Screening 2D materials with topological flat bands

Topological flat band (TFB) has been proposed theoretically in various lattice models, to exhibit a rich spectrum of intriguing physical behaviors. However, the experimental demonstration of flat band (FB) properties has been severely hindered by the lack of materials realization. Here, by screening materials from a first-principles materials database, we identify a group of 2D materials with TFBs near the Fermi level, covering some simple line-graph and generalized line-graph FB lattice models. These include the Kagome sublattice of O in TiO2 yielding a spin-unpolarized TFB, and that of V in ferromagnetic V3F8 yielding a spin-polarized TFB. Monolayer Nb3TeCl7 and its counterparts from element substitution are found to be breathing-Kagome-lattice crystals.
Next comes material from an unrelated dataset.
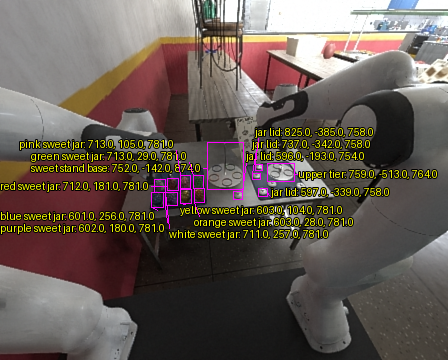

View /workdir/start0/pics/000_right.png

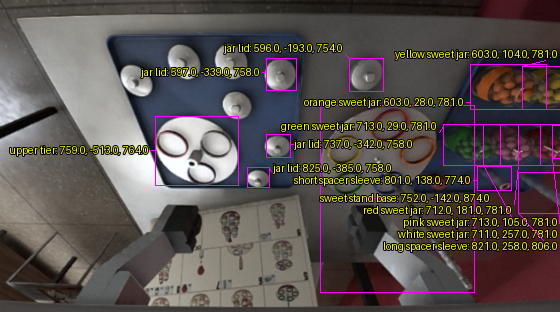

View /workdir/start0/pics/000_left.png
The family of monolayer III2VI3 compounds exhibit a TFB representing the coloring-triangle lattice model. ReF3, MnF3 and MnBr3 are all predicted to be diatomic-Kagome-lattice crystals, with TFB transitions induced by atomic substitution. Finally, HgF2, CdF2 and ZnF2 are discovered to host dual TFBs in the diamond-octagon lattice. Our findings pave the way to further experimental exploration of eluding FB materials and properties.